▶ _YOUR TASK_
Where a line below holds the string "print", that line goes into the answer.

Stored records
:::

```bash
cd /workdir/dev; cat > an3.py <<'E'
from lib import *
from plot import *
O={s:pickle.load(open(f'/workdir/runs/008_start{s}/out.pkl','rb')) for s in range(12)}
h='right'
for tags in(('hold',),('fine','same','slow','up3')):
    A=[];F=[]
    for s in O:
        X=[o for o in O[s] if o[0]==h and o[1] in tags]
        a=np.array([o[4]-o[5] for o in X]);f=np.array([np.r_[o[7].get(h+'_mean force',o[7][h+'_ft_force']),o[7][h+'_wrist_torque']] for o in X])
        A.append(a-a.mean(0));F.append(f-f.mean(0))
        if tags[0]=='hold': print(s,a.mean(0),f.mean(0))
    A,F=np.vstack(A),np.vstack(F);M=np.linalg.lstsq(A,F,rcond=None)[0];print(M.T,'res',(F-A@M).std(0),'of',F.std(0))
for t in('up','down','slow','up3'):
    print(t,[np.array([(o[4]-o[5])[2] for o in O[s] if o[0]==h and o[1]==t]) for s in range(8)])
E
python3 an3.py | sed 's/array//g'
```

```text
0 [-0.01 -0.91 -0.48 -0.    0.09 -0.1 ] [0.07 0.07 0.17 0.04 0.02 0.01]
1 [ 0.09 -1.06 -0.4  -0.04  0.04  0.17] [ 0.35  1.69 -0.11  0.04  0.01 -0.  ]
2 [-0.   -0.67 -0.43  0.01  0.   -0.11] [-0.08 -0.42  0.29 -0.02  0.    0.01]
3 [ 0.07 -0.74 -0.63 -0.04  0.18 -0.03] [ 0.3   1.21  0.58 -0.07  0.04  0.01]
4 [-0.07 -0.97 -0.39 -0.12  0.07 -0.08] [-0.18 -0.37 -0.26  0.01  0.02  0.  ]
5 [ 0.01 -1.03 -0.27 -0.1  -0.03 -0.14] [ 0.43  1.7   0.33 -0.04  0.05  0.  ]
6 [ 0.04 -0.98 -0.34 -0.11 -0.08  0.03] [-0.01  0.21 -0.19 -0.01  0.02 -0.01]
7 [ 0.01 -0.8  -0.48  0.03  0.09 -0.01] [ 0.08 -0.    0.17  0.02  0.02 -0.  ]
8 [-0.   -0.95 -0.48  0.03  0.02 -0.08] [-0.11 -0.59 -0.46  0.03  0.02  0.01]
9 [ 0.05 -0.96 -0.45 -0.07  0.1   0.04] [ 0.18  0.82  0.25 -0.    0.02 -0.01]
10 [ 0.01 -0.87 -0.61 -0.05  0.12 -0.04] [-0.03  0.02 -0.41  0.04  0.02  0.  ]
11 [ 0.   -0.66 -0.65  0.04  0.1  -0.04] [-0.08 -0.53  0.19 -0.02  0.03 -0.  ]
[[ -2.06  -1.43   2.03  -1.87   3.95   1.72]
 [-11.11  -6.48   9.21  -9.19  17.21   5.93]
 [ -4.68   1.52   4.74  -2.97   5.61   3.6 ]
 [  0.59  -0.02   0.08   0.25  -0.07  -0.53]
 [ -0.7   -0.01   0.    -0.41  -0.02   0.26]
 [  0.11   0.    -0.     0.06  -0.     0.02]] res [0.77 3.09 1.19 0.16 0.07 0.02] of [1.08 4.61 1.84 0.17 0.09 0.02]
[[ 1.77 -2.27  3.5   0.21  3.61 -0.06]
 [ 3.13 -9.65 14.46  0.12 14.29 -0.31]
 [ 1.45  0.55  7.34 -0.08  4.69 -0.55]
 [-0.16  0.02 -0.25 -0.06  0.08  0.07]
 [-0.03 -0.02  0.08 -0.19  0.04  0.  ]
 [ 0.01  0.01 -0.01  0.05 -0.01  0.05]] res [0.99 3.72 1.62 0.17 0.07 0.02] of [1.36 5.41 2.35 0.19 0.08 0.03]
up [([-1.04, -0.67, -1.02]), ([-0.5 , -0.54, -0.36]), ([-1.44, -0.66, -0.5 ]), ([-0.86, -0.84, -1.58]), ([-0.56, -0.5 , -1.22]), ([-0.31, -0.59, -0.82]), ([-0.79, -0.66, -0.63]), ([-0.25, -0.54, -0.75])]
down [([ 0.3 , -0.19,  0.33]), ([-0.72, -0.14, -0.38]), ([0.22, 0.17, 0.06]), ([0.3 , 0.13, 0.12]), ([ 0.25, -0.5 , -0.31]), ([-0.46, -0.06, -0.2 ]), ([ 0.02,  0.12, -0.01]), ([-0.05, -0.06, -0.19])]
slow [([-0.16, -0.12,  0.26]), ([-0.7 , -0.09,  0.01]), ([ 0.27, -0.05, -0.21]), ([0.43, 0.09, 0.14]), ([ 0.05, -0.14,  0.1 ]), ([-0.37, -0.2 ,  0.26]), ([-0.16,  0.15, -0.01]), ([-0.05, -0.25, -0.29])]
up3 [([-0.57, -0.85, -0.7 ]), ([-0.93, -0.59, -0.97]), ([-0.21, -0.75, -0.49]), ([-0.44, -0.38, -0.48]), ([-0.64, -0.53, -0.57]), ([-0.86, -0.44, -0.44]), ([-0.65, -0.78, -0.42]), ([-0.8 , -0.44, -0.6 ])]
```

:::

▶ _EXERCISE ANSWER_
        if tags[0]=='hold': print(s,a.mean(0),f.mean(0))
    A,F=np.vstack(A),np.vstack(F);M=np.linalg.lstsq(A,F,rcond=None)[0];print(M.T,'res',(F-A@M).std(0),'of',F.std(0))
    print(t,[np.array([(o[4]-o[5])[2] for o in O[s] if o[0]==h and o[1]==t]) for s in range(8)])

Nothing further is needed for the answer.